Thinking Through a Hand Using Intuition and Instinct

We’ve touched on some of the downsides to intuition, but let’s also look at the upside, and how intuition and instinct can help you think through a hand. You’re mid-way through a major tournament, and you’ve opened in the cutoff with pocket tens. The big blind has put in a big reraise, committing a third of his stack to the pot, and the action is back on you. Should you call, fold, or raise all-in? If you were an intuition player, your thought process might go like this:

‘I raised from late position, so he might be restealing with a worse hand. I paused and looked around the table before I raised; did he pick up on that and read it as weakness? Why did he raise a third of his stack, but not go all-in? Is it because he doesn’t want to risk all his chips with a weak hand, or is it because he wants to encourage me to call? He looks quite nervous, but is that because he’s bluffing or because he’s got the nuts? Where have I seen that facial expression before? How do I feel about moving all-in?’

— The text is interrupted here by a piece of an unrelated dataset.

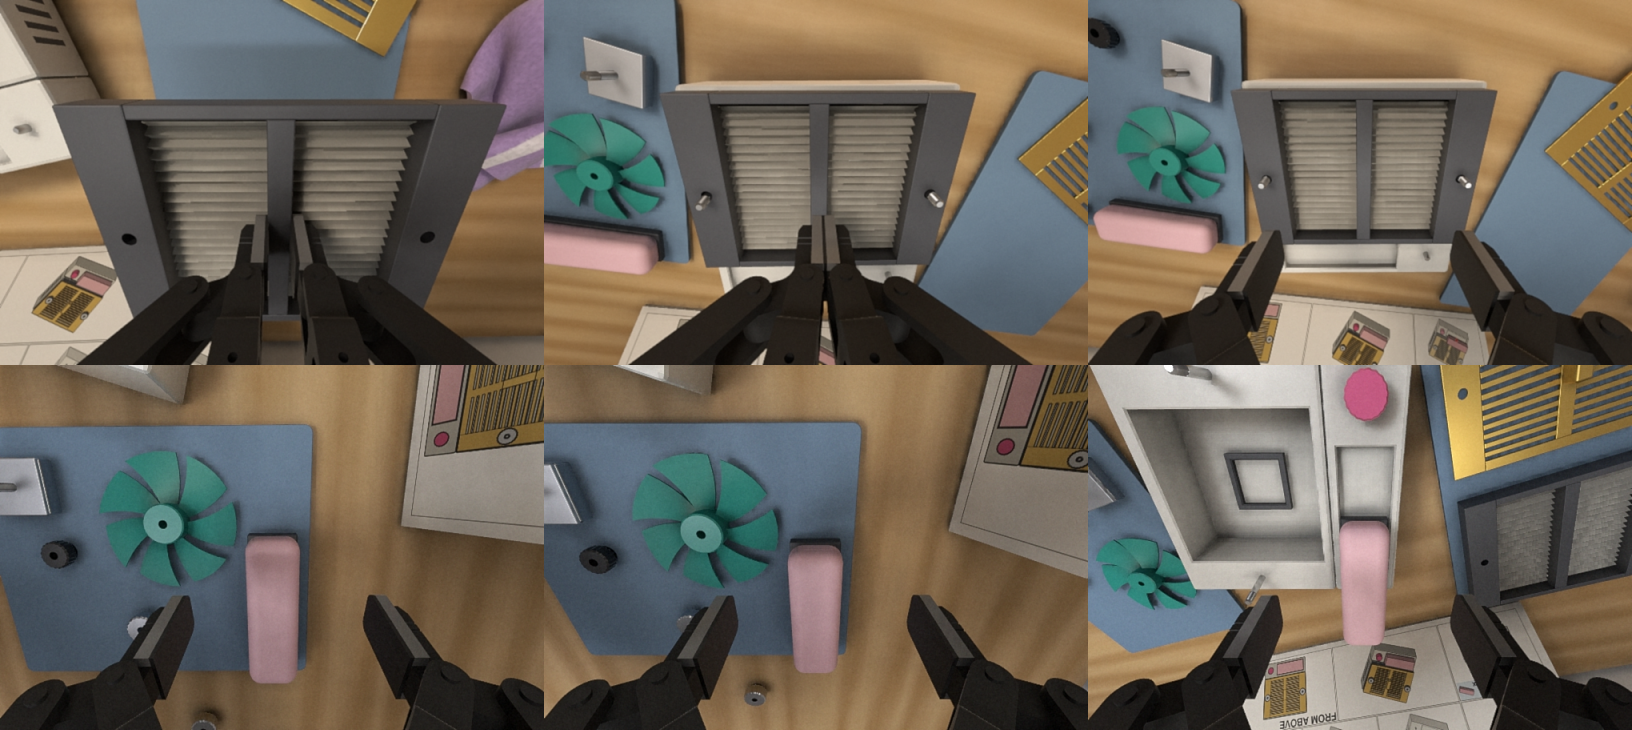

This is a read-dependent situation. Against some opponents, this is an easy shove. Against others, it’s a trivially easy fold. If you don’t know your opponent well, this might be a good time to see if your instinct will serve you well, and do what feels right.

Intuition can be a powerful tool, but remember that intuition doesn’t make the whole decision. Instead, it tips the balance on close decisions. Also, don’t forget that intuition is frequently misleading and that only through practice and paying attention can you improve its accuracy. If you can do that, you’ll become a fearsome poker player, and I hope to never meet you at the tables!